In the past two decades, tremendous progress has been made in both organic semiconducting materials and device engineering for organic field-effect transistors (OFETs). So far it has been widely proven and accepted that the first few layers near the dielectric are primarily responsible for the charge carrier transport in OFETs.1 Recent studies on small molecules have already realized the bottom-up fabrication of monolayer transistors in which a single molecular layer is sufficient as the semiconducting channel.2–6 In particular, a monolayer of 1,4-bis((5′-hexyl-2,2′-bithiophen-5-yl)ethynyl)benzene was grown in the formation of two dimensional single crystals by drop-casting, and an excellent charge carrier transport was reported with the mobility up to 1 cm2 V−1 s−1.6 Such monolayer transistors could bear great potential in the near future due to their unique advantages such as lower cost, higher sensitivity and transparency.7 However, in comparison with their small molecule counterparts, it is still a great challenge to fabricate operating OFET devices using a single layer of conjugated polymers as a semiconducting channel. The Langmuir–Blodgett (LB) technique is an alternative approach for the fabrication of conjugated polymer monolayers,8 however, it has to be noted that a water base is generally utilized during LB processing, which causes charge trapping and has a detrimental influence on the charge carrier transport in OFET devices.9

The surface properties of the dielectric, including chemical composition, surface energy, surface viscoelasticity, and especially surface roughness critically affect the semiconductor film microstructure and charge carrier transport in OFETs.10–13 Early studies demonstrated that the charge carrier mobility of pentacene thin films (50 nm) was strongly dependent on the dielectric roughness, which could be explained by the “roughness valley” theory.14 It was also reported that a dielectric root-mean square roughness (Rms) greater than 0.5 nm severely inhibited the molecular order of poly(2,5-bis(3-alkylthiophen-2-yl)thieno[3,2-b]thiophene) (PBTTT, ∼20 nm) so that the charge carrier mobility was significantly reduced.15 In spite of these findings, the precise control of the self-assembly and charge carrier transport of conjugated polymer monolayer transistors has not yet been achieved.

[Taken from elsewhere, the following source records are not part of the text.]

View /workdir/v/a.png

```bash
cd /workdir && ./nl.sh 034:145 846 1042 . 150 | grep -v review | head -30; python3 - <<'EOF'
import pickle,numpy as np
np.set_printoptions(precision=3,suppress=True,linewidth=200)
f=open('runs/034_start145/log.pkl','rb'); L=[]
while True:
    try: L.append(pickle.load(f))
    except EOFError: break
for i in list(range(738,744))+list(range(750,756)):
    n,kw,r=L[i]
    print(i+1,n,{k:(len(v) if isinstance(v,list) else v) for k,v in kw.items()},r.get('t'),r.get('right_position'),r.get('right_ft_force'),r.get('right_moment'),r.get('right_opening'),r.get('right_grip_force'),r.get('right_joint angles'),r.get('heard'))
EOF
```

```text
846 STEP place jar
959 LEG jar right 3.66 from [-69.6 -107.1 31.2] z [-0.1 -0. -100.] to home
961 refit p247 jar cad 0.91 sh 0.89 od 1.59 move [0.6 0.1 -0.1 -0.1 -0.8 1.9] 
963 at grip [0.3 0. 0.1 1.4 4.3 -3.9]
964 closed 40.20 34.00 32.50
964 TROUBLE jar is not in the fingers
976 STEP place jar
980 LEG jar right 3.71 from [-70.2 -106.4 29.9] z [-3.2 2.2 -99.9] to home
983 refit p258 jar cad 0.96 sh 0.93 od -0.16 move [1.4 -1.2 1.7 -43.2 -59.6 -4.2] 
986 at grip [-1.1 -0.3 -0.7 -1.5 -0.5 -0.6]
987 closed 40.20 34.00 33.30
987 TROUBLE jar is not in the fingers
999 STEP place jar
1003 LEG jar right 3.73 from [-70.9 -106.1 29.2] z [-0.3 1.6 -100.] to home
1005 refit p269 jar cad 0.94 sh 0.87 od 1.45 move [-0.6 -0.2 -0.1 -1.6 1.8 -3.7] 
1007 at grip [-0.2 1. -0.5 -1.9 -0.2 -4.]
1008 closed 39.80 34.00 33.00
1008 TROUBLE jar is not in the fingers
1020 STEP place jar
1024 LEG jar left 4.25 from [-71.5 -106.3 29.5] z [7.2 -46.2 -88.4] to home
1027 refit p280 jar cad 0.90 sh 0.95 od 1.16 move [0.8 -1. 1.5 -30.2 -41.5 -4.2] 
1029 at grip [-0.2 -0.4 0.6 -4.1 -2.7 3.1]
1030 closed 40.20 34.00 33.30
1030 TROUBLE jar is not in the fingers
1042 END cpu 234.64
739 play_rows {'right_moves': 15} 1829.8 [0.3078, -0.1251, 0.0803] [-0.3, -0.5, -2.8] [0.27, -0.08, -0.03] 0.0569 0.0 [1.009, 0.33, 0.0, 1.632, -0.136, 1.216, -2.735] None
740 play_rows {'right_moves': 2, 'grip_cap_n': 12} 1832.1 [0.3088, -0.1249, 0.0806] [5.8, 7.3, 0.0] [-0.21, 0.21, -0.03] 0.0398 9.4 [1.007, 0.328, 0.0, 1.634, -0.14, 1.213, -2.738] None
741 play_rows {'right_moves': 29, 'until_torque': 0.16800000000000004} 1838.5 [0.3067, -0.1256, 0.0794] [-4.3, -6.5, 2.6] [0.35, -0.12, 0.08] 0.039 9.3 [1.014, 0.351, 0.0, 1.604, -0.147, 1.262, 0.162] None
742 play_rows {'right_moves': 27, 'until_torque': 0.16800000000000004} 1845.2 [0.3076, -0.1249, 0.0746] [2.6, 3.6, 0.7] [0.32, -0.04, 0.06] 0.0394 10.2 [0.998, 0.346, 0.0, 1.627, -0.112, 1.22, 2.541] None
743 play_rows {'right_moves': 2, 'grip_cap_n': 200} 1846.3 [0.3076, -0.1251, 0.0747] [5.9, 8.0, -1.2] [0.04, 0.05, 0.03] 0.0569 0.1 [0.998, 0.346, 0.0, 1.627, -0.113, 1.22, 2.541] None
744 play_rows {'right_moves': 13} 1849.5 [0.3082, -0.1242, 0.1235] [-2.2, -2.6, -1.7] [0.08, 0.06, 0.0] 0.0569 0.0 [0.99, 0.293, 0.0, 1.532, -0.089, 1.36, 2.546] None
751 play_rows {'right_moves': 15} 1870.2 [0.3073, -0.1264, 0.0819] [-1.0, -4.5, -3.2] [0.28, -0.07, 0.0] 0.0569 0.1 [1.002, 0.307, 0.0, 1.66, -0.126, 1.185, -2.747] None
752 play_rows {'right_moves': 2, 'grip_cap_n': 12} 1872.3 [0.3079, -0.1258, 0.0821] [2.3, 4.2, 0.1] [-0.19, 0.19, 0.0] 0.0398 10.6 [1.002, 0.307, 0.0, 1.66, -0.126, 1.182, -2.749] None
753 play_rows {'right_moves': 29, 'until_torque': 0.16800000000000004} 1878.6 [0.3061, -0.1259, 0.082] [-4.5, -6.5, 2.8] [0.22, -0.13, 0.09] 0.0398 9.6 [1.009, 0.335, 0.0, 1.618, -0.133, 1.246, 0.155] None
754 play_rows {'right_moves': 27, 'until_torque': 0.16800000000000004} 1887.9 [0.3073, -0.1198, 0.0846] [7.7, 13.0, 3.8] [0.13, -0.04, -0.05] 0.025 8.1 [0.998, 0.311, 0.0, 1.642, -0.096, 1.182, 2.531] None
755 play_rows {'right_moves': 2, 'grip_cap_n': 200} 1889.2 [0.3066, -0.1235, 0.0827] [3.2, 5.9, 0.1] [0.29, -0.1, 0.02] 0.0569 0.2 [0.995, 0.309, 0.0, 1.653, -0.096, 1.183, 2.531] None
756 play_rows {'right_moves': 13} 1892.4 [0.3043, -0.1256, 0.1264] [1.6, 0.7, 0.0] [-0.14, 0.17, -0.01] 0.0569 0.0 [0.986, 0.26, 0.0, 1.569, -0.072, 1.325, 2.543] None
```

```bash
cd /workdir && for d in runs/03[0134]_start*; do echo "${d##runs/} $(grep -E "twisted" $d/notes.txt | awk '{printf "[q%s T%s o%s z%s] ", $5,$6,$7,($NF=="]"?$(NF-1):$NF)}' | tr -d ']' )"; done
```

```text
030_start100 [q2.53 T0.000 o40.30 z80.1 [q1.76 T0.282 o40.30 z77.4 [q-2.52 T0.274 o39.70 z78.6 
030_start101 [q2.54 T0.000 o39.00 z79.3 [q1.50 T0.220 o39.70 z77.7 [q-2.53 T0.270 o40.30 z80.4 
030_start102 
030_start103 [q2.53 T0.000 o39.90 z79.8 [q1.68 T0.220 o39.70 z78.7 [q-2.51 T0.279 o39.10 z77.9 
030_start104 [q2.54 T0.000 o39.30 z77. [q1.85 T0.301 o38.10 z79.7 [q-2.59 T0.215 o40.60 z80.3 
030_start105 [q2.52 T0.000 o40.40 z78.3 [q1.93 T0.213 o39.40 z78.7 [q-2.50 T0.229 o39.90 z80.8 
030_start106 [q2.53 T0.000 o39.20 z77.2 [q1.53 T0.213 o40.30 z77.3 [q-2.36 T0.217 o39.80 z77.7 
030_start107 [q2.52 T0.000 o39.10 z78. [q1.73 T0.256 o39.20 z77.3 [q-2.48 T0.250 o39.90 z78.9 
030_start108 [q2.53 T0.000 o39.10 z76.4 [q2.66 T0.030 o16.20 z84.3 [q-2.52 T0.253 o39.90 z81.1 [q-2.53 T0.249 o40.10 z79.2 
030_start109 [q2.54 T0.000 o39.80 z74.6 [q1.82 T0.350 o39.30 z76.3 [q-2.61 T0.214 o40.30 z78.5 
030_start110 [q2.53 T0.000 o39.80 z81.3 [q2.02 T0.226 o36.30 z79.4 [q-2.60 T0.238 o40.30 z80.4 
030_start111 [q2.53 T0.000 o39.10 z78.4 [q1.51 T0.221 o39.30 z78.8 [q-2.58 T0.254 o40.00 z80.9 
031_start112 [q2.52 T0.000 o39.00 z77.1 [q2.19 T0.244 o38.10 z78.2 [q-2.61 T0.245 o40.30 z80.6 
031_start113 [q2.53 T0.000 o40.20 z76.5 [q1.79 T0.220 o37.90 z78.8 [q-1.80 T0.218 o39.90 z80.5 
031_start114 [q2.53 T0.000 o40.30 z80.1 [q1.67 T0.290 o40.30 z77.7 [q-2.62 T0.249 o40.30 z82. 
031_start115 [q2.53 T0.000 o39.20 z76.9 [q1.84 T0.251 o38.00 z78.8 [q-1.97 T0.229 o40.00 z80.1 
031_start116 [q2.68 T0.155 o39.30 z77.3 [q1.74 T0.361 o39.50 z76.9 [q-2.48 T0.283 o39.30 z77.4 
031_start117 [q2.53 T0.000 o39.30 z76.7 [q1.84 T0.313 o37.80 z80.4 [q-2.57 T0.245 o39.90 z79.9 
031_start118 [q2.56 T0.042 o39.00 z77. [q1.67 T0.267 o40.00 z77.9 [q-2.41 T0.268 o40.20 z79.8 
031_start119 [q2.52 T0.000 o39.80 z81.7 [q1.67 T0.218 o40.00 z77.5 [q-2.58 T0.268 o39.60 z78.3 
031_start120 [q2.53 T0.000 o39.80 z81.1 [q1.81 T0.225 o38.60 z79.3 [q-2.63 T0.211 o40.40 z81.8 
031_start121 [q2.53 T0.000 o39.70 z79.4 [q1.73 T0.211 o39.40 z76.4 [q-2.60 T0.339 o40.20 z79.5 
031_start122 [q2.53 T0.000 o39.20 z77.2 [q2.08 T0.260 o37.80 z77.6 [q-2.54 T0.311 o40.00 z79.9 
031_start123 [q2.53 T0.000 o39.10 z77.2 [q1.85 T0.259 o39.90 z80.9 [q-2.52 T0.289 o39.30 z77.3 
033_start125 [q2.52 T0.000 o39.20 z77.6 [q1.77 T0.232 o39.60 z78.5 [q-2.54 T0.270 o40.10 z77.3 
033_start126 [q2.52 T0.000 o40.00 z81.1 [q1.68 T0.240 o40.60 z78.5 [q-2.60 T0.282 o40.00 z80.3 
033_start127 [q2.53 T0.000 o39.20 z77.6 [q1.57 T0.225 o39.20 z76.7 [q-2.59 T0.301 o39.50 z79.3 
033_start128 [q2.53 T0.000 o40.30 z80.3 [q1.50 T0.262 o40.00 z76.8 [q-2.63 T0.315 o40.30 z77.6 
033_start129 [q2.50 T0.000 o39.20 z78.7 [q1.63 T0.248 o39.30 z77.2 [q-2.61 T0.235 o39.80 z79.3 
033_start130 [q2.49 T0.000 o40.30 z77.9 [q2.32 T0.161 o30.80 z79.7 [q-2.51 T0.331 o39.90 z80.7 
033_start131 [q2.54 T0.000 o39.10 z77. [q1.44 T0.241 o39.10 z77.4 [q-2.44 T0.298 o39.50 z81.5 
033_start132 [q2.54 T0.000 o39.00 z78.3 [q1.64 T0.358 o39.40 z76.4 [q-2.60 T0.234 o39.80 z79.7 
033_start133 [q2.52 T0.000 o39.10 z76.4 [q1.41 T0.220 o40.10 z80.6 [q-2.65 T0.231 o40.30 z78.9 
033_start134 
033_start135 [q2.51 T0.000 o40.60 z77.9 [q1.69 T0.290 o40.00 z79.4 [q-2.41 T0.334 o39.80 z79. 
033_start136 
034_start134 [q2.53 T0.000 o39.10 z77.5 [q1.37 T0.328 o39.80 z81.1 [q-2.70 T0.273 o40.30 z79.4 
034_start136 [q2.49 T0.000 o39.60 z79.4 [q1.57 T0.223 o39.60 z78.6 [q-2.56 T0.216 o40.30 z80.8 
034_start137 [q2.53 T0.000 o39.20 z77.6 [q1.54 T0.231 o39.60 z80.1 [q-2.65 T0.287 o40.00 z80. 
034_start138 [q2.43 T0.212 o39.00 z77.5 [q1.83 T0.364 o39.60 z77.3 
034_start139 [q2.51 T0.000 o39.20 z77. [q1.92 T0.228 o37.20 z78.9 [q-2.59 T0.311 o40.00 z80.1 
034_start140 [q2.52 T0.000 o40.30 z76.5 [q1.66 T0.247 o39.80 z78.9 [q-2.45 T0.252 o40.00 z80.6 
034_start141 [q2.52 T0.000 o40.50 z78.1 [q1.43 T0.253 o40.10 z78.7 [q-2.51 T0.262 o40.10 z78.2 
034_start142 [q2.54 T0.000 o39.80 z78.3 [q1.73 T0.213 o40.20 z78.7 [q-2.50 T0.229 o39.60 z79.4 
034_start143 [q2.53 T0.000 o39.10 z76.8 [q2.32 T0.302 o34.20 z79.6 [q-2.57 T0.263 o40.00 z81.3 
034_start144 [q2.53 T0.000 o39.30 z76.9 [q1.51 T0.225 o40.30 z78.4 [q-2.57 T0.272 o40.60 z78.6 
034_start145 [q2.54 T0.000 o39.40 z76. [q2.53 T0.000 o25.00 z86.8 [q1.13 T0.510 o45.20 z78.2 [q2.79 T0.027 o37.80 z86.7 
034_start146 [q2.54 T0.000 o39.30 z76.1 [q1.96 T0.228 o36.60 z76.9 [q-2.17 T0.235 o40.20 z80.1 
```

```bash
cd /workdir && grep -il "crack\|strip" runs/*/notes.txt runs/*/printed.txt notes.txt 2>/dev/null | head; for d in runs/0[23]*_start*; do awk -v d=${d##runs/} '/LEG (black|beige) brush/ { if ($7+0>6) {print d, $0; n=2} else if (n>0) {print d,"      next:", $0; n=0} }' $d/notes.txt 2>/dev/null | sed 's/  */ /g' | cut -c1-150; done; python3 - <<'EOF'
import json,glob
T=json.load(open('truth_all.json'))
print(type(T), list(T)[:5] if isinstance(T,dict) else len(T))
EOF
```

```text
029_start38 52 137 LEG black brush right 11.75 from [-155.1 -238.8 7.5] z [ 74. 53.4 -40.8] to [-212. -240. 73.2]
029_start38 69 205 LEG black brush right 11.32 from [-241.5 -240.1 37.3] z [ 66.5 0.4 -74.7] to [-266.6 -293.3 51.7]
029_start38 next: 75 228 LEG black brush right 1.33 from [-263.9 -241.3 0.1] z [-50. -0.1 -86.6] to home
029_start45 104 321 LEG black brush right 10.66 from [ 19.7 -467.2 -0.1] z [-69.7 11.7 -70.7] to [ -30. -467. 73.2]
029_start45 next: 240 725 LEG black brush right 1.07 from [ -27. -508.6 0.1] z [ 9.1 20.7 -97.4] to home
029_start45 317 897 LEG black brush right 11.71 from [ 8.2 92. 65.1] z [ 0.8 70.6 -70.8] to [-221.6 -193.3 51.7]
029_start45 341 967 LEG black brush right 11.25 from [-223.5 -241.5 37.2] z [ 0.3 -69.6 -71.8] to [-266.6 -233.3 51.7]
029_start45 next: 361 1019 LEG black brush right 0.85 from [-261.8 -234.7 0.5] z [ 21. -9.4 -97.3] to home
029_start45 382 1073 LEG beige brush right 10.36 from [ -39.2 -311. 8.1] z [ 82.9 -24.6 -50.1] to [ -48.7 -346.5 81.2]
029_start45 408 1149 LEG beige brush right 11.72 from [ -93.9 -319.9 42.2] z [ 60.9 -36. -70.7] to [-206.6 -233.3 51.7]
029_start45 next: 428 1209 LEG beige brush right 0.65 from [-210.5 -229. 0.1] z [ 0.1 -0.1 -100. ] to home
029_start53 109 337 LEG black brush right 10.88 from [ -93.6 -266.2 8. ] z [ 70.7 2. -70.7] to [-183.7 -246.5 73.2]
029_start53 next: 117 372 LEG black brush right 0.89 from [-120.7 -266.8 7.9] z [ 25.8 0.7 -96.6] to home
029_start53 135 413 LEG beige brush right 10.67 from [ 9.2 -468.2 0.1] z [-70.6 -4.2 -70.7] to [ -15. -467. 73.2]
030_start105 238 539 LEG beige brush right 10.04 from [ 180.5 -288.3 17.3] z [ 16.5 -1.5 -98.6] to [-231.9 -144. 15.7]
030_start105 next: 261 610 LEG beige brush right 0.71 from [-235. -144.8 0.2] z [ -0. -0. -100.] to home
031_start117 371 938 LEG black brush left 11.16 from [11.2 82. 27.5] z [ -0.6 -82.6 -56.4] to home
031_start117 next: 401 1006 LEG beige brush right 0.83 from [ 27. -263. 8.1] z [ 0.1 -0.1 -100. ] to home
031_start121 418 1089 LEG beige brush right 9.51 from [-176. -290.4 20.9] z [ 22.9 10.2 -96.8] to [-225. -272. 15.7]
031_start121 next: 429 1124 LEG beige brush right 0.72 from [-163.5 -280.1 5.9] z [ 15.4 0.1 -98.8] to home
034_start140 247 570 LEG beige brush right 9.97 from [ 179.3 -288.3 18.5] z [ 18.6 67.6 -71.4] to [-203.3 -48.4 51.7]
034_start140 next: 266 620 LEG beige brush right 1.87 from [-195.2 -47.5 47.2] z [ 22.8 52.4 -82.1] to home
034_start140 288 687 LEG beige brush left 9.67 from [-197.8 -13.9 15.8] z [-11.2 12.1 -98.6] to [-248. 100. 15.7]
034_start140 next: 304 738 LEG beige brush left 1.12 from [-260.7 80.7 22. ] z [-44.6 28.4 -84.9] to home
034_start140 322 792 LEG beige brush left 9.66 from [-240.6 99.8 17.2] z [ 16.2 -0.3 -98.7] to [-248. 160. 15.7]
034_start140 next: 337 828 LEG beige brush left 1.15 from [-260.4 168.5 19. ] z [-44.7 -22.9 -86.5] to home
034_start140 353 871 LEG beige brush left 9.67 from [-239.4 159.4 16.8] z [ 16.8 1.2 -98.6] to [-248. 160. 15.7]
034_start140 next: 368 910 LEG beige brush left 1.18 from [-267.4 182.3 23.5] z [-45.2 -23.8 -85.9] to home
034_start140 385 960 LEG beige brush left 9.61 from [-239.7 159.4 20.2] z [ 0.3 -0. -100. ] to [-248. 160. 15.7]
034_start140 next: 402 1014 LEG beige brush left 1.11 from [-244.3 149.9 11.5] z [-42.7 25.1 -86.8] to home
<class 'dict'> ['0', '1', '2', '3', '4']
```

Previously, we proposed an effective solution method to precisely tune the Rms value of the SiO2 surface on a sub-nanometer scale by which the intrinsic role of the interfacial order of organic semiconductors on the charge carrier transport was successfully revealed.16 In the present study, a donor–acceptor copolymer, poly[2,6-(4,4-bis(2-ethylhexyl)-4H-cyclopenta[2,1-b:3,4-b′]-dithiophene)-alt-4,7-(2,1,3-benzothiadiazole)] (PCPDTBT, Fig. 1), is processed into a monolayer by dip-coating which is a known technique to deposit organic semiconductors in a well-defined manner.17–19 Dielectrics with sub-nanometer roughness (S1–S4) are employed to kinetically control the self-assembly of this conjugated polymer monolayer. It is found that a high Rms induces an obvious energy barrier for the polymer chain mobility, so that long-range ordering is severely disrupted. Moreover, the charge carrier transport exhibits a roughness-dependent behavior, and the hole mobility is dramatically decreased from 5.08 ± 0.67 × 10−4 to 1.01 ± 0.22 × 10−4 cm2 V−1 s−1 with increasing Rms from 0.19 to 0.39 nm. Therefore, with the assistance of the sub-nanometer dielectric roughness, the precise control of a conjugated polymer monolayer is successfully achieved from both aspects of self-assembly and charge carrier transport.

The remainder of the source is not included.